We live in a faster, more competitive world than he did.
When Jethro Tull wrote about the rotation of crops, many farmers continued to do things in the old way. Over time, though, the yields don’t lie. You don’t have to like the idea, but you can see that it works.
Results show up. They’re easy to see, easy to measure and they persist.
The bridge falls down or it doesn’t. Market share goes up or it doesn’t.
We can view results as a threat, or see them as an opportunity. It depends on whether we’re defending a little-understood status quo or seeking to make things work better.
Results don’t care about our explanation. We need a useful explanation if we’re going to improve, but denying the results doesn’t change them.

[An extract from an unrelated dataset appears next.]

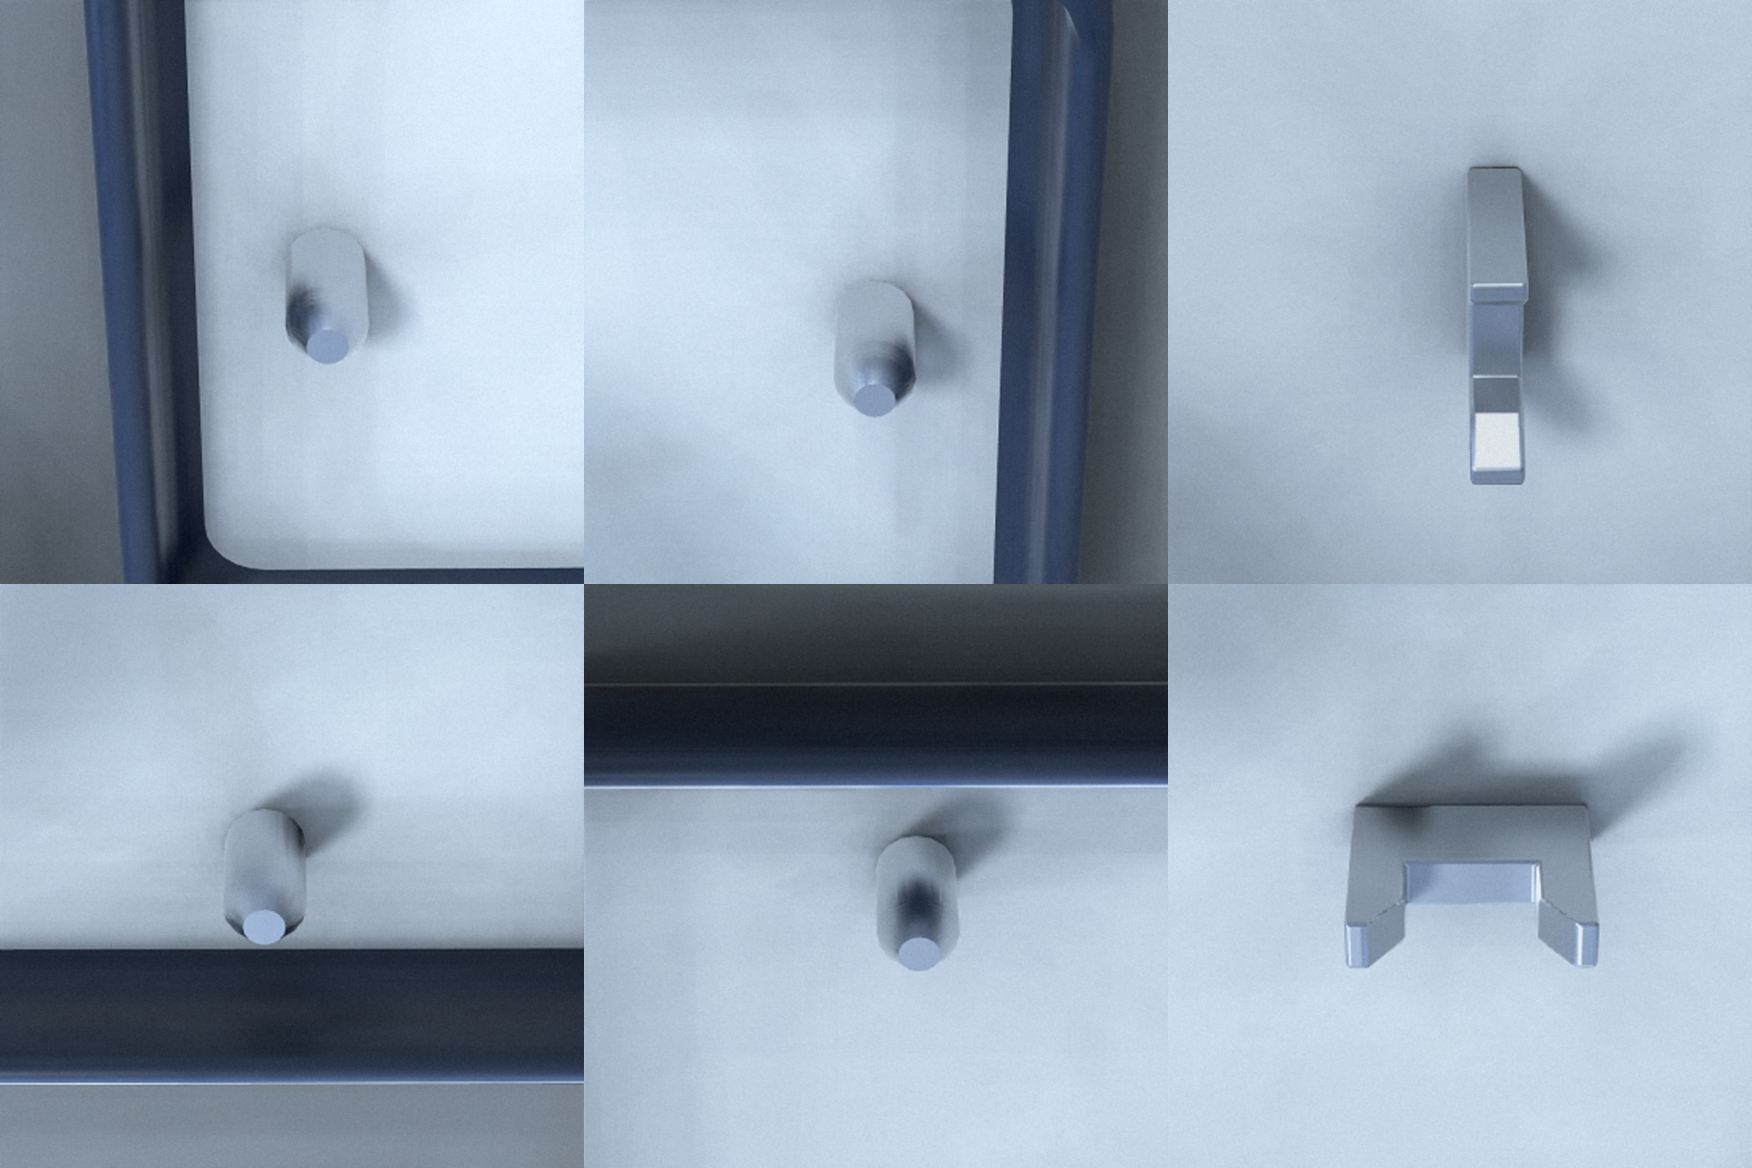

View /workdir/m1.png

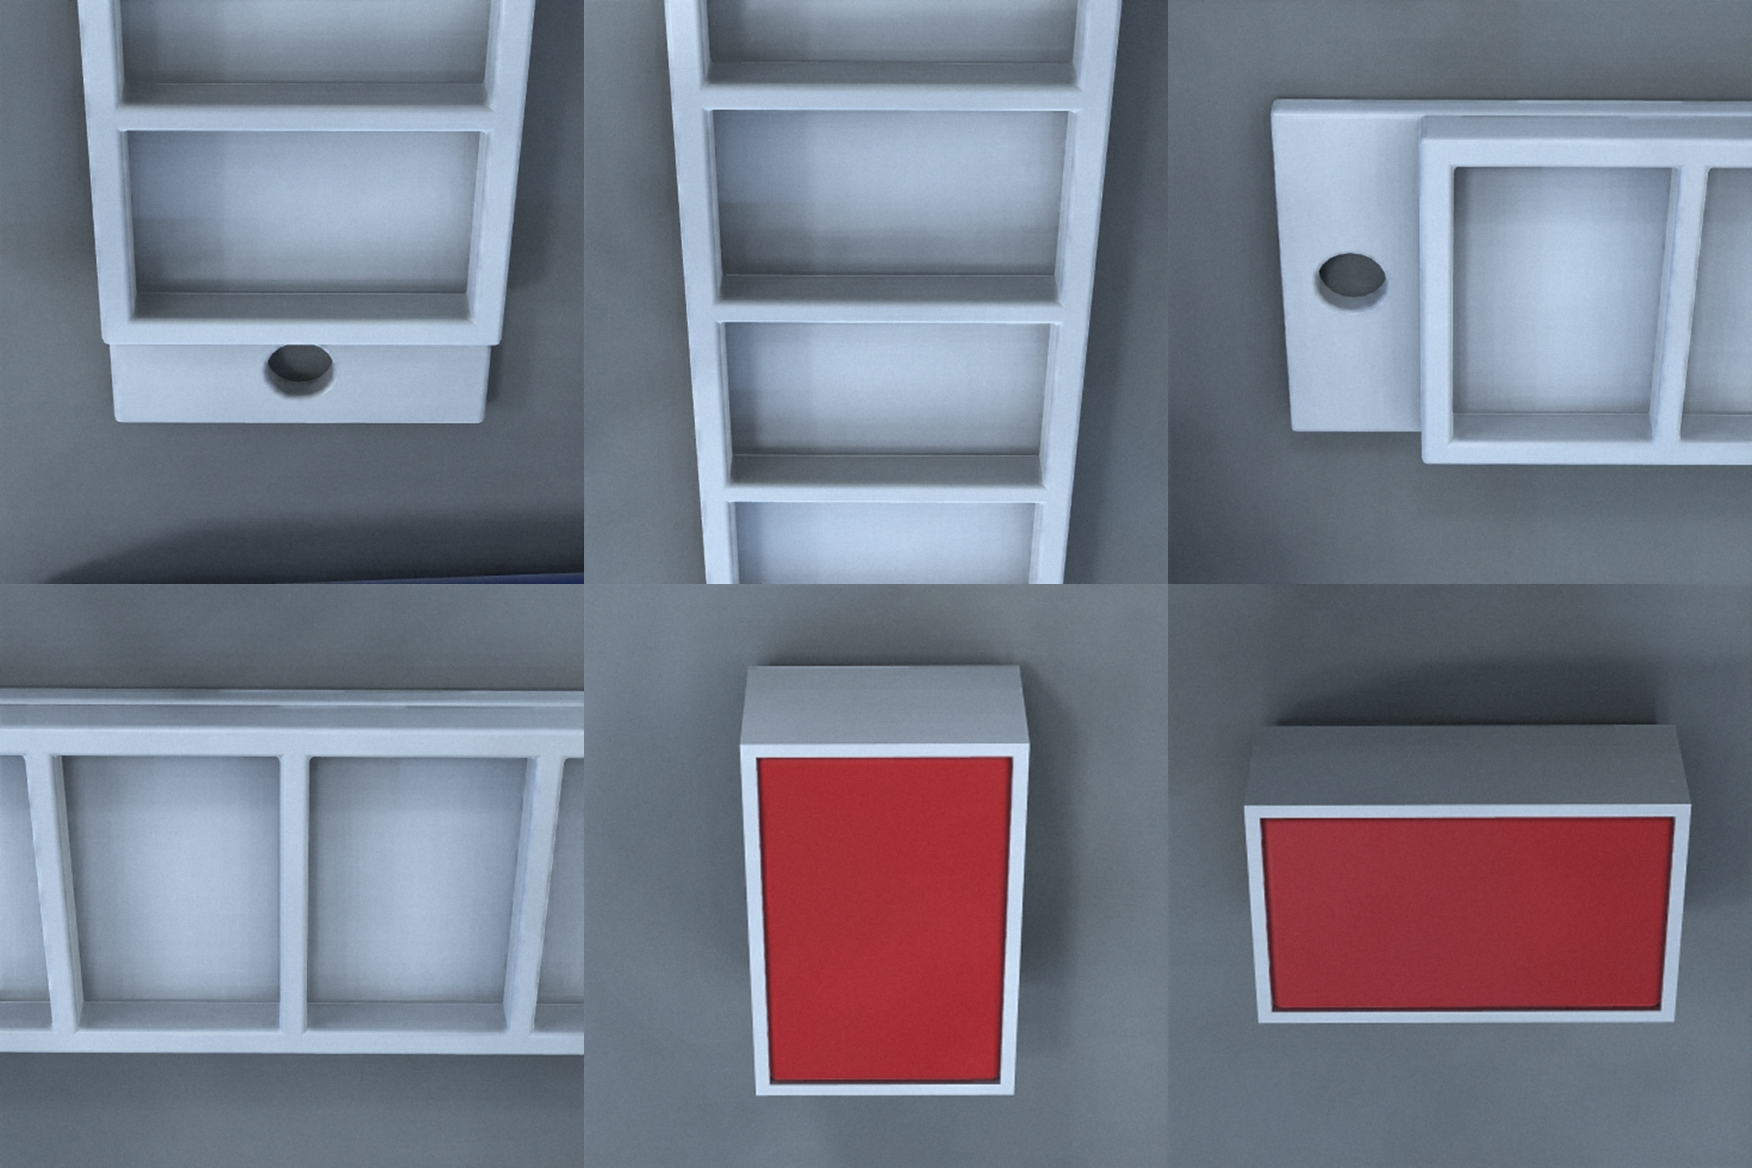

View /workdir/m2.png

As the world has become ever more filled with results, it has crowded out each individual’s personal narrative of how the world works. Particularly in times of change and negative outcomes, this can cause a lot of distress.
Our narrative is ours, and it informs who we are and the story we tell ourselves.
Beliefs are powerful. They’re personal. They can have a significant impact on the way we engage with ourselves and others. But results are universal and concrete, and no matter how much we’d like them to go away, there they are.
When people talk about how modernity has changed humanity, they often overlook the fundamental impact that results have had. Competitive environments create more results, at greater speed, and those results compound over time.
We still need a narrative and we still need our individual outlook. But over the last century, we’ve had to make more and more room for the systems that create results. Our shared reality demands it.